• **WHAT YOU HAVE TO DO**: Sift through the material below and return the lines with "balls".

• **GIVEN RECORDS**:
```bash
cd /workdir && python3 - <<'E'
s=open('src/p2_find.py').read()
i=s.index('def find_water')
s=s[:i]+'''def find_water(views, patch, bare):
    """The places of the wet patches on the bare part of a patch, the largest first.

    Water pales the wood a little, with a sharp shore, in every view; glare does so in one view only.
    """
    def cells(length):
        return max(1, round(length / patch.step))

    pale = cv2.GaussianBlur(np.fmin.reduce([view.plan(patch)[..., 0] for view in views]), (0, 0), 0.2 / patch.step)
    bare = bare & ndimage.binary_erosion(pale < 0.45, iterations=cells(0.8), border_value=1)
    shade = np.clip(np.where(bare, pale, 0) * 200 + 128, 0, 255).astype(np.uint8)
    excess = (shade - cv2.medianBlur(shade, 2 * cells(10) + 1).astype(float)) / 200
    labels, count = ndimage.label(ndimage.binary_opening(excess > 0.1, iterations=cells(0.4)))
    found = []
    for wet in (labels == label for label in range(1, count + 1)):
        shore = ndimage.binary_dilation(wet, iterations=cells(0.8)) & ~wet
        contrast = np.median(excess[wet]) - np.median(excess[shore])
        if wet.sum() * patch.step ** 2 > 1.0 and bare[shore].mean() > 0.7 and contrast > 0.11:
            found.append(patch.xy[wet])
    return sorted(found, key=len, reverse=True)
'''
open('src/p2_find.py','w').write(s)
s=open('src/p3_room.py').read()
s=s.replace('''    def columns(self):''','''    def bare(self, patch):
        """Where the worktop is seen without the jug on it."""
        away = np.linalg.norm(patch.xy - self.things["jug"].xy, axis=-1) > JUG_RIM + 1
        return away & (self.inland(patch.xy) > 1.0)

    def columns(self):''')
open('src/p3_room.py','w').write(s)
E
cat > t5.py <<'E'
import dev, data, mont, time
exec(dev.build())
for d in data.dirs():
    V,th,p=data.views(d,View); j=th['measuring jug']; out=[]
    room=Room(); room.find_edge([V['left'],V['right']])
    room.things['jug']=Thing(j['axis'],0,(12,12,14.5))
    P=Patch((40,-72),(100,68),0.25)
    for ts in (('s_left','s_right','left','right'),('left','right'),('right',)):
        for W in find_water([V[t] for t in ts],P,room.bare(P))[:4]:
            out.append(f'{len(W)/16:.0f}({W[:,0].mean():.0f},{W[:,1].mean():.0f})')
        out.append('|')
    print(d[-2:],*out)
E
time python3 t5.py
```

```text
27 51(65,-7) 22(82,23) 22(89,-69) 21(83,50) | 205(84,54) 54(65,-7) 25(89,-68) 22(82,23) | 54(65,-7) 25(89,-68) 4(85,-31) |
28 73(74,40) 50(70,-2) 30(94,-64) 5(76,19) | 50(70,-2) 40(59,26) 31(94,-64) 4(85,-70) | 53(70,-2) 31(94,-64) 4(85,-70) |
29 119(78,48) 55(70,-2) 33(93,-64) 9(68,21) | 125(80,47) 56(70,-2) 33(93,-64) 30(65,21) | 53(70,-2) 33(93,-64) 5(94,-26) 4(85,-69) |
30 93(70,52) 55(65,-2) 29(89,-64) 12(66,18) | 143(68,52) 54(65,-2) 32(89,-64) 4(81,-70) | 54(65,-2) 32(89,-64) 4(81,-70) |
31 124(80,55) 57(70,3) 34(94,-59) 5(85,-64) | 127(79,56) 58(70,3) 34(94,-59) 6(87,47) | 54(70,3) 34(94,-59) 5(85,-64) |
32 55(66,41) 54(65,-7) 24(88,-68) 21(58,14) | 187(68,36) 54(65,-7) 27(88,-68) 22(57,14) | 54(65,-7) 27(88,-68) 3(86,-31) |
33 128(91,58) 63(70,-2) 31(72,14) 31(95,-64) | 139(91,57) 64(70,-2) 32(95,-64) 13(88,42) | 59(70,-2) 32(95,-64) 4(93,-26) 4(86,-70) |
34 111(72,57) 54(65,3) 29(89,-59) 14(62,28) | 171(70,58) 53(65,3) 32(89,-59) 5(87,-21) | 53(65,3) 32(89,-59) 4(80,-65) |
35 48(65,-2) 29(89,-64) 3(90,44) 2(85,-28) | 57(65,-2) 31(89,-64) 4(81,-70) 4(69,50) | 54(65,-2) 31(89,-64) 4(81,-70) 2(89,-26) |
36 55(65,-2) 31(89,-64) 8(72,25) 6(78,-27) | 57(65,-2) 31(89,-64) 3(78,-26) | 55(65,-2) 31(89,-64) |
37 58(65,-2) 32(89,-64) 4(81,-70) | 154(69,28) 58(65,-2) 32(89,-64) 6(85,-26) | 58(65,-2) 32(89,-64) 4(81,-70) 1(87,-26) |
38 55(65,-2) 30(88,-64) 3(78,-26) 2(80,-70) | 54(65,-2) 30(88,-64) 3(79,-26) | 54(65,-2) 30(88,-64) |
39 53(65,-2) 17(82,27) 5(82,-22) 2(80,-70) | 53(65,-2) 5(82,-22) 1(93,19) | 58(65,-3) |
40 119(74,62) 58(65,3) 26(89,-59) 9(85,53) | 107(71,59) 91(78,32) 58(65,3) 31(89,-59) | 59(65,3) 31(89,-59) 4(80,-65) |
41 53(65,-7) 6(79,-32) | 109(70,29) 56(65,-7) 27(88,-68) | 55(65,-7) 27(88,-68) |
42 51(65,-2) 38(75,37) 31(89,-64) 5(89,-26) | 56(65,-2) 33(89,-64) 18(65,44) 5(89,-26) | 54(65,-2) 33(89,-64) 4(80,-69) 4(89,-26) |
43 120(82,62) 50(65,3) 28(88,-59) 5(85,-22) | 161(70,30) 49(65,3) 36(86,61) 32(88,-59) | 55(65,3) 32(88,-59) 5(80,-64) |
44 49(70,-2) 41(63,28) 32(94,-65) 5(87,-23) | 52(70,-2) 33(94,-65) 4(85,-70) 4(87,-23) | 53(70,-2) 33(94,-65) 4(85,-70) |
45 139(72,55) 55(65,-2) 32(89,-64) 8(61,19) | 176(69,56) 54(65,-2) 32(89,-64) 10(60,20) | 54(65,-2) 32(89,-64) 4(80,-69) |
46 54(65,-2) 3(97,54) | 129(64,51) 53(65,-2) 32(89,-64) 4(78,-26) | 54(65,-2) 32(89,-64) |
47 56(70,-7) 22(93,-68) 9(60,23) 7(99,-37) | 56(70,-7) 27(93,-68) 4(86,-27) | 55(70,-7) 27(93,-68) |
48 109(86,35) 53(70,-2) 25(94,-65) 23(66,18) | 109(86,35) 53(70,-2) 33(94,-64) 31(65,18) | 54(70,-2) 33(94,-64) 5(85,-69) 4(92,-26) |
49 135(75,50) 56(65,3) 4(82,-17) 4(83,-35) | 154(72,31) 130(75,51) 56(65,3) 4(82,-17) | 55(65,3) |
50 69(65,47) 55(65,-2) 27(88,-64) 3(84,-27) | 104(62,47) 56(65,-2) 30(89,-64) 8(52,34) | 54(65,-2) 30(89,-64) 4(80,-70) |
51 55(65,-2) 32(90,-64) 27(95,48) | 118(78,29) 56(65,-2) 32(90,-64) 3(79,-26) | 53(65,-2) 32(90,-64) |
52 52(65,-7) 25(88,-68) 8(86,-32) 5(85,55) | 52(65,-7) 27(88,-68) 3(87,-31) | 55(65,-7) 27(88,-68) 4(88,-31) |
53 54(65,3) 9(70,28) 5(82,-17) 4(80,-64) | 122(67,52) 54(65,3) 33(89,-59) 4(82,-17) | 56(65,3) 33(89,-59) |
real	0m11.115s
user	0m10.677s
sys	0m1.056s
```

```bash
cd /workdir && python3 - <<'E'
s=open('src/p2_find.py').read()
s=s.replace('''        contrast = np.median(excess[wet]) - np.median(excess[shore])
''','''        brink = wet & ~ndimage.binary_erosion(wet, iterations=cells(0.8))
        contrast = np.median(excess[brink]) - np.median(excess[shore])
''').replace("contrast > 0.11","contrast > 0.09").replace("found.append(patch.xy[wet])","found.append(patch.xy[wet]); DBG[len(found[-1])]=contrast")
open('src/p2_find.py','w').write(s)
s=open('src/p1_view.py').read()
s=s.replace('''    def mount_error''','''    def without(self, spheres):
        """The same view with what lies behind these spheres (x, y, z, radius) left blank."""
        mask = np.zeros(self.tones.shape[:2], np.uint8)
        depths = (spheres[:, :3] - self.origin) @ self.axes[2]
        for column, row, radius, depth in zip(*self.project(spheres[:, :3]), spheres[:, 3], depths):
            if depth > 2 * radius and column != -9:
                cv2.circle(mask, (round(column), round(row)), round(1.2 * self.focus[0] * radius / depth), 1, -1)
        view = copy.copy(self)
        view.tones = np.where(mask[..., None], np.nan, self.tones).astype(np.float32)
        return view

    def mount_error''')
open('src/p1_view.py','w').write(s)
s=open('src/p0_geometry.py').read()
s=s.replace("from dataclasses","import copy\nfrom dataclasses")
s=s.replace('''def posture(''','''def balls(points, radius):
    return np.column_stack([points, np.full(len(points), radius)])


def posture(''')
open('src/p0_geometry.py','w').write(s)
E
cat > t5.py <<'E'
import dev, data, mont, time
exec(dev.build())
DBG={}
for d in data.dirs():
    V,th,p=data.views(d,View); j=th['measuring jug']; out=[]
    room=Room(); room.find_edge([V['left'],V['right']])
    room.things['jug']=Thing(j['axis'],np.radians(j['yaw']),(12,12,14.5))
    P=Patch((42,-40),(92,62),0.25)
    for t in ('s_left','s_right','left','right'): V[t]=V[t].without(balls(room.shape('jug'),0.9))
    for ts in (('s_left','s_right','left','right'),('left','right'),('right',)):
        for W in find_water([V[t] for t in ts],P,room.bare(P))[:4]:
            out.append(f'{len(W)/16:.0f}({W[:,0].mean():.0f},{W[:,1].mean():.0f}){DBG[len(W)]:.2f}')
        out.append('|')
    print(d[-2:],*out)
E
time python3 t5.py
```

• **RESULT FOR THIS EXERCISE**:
s=s.replace('''def posture(''','''def balls(points, radius):
    for t in ('s_left','s_right','left','right'): V[t]=V[t].without(balls(room.shape('jug'),0.9))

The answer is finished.